The song is also about my fear of that moment. The overwhelming feeling of denial throughout the song, the refusal to believe that it will happen. The line “Don’t leave me here again” rips through me because it’s a selfish moment. I don’t want to go through the pain that comes with losing him. It’s a song about fear. Fear of losing someone. Fear of who you will be without them. Yet, there is no avoiding those fears and the emotions that are dragged along with it. “There’s no way out.”

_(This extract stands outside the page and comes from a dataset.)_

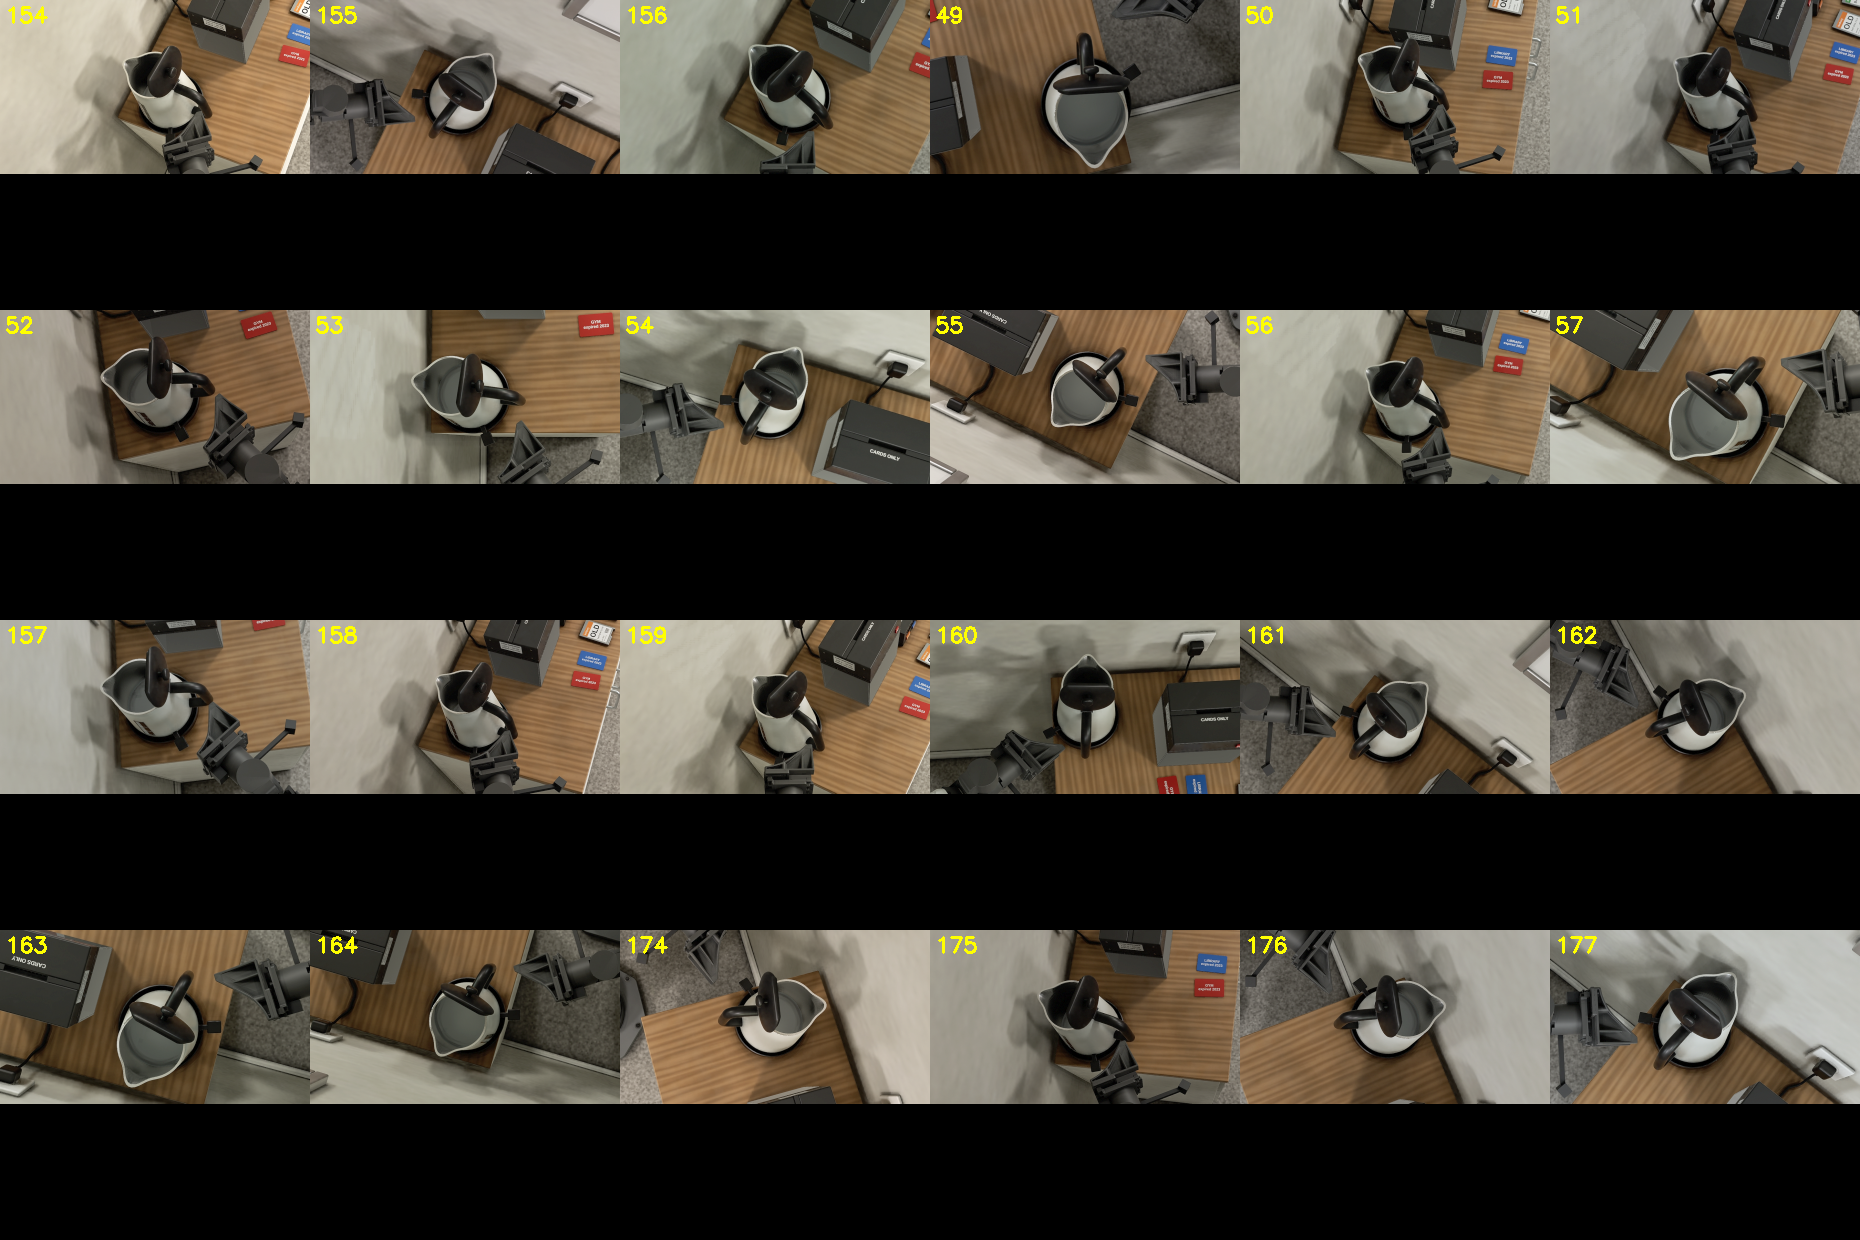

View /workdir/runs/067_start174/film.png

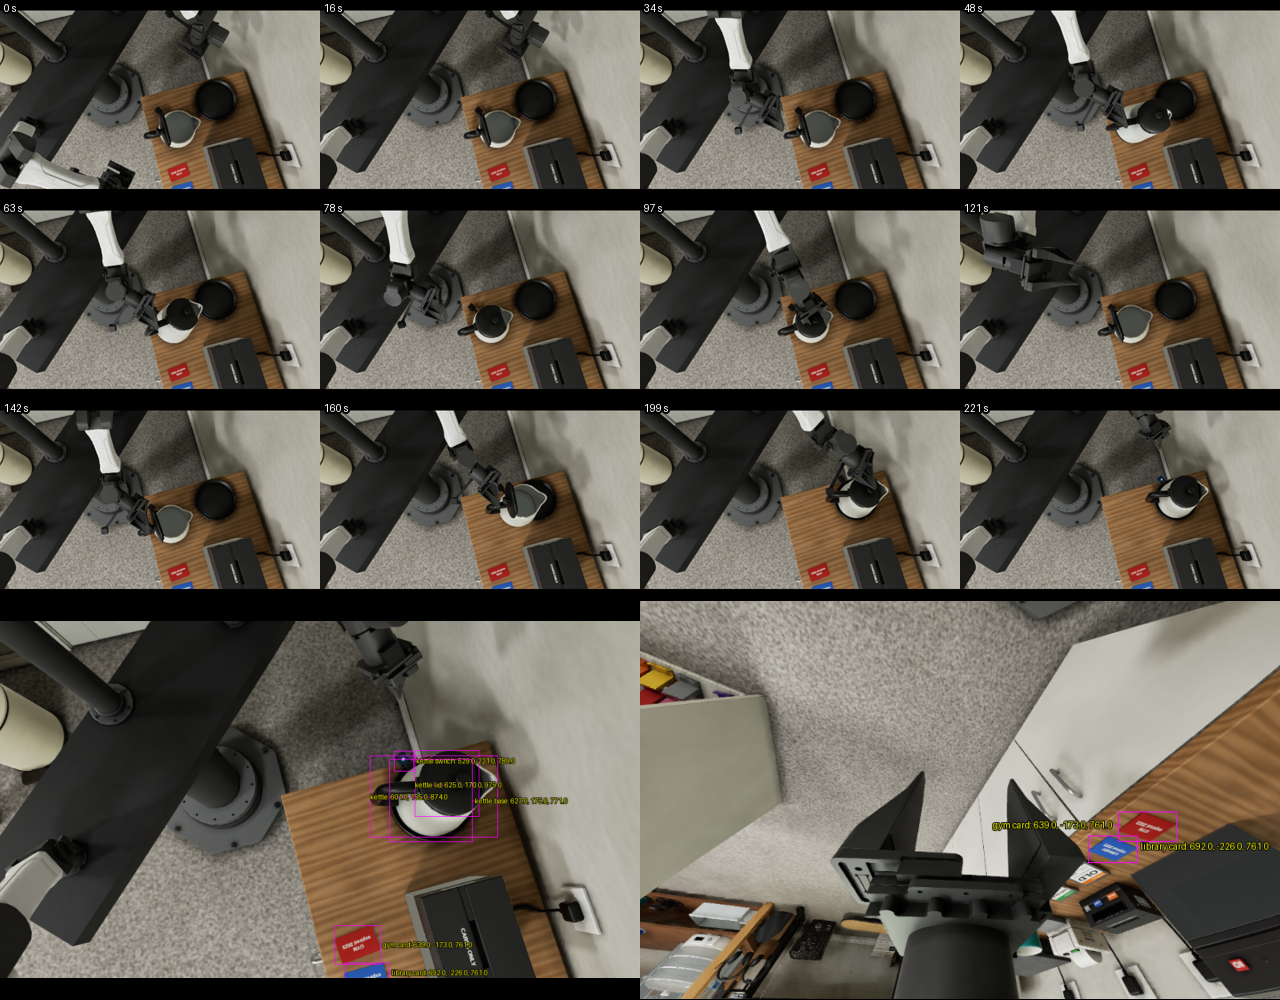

As my dad also mentions, the song I, Grieve. It’s almost essential listening after No Way Out. It is the second part of the story. For all the denial and desperately holding on, death will happen but I, Grieve reminds us “Life carries on and on and on.” It’s important to not fear moments of darkness, sadness, and grief, but to embrace them as a testament to the love you feel. The most human thing we can do is love and lose.
I know someday, I will hold my dad’s hand for the last time just like he held his father’s and never regret any of the time we had together. Today, I will call him and tell him how much I love him. Writing this is a moment of connection for us. We got to spend the day emotionally wrecked by a song while being over 400 miles apart. In the fear and darkness of the future, I make sure to leave room for moments like this. So when the darkness closes in, my grief will be made of love.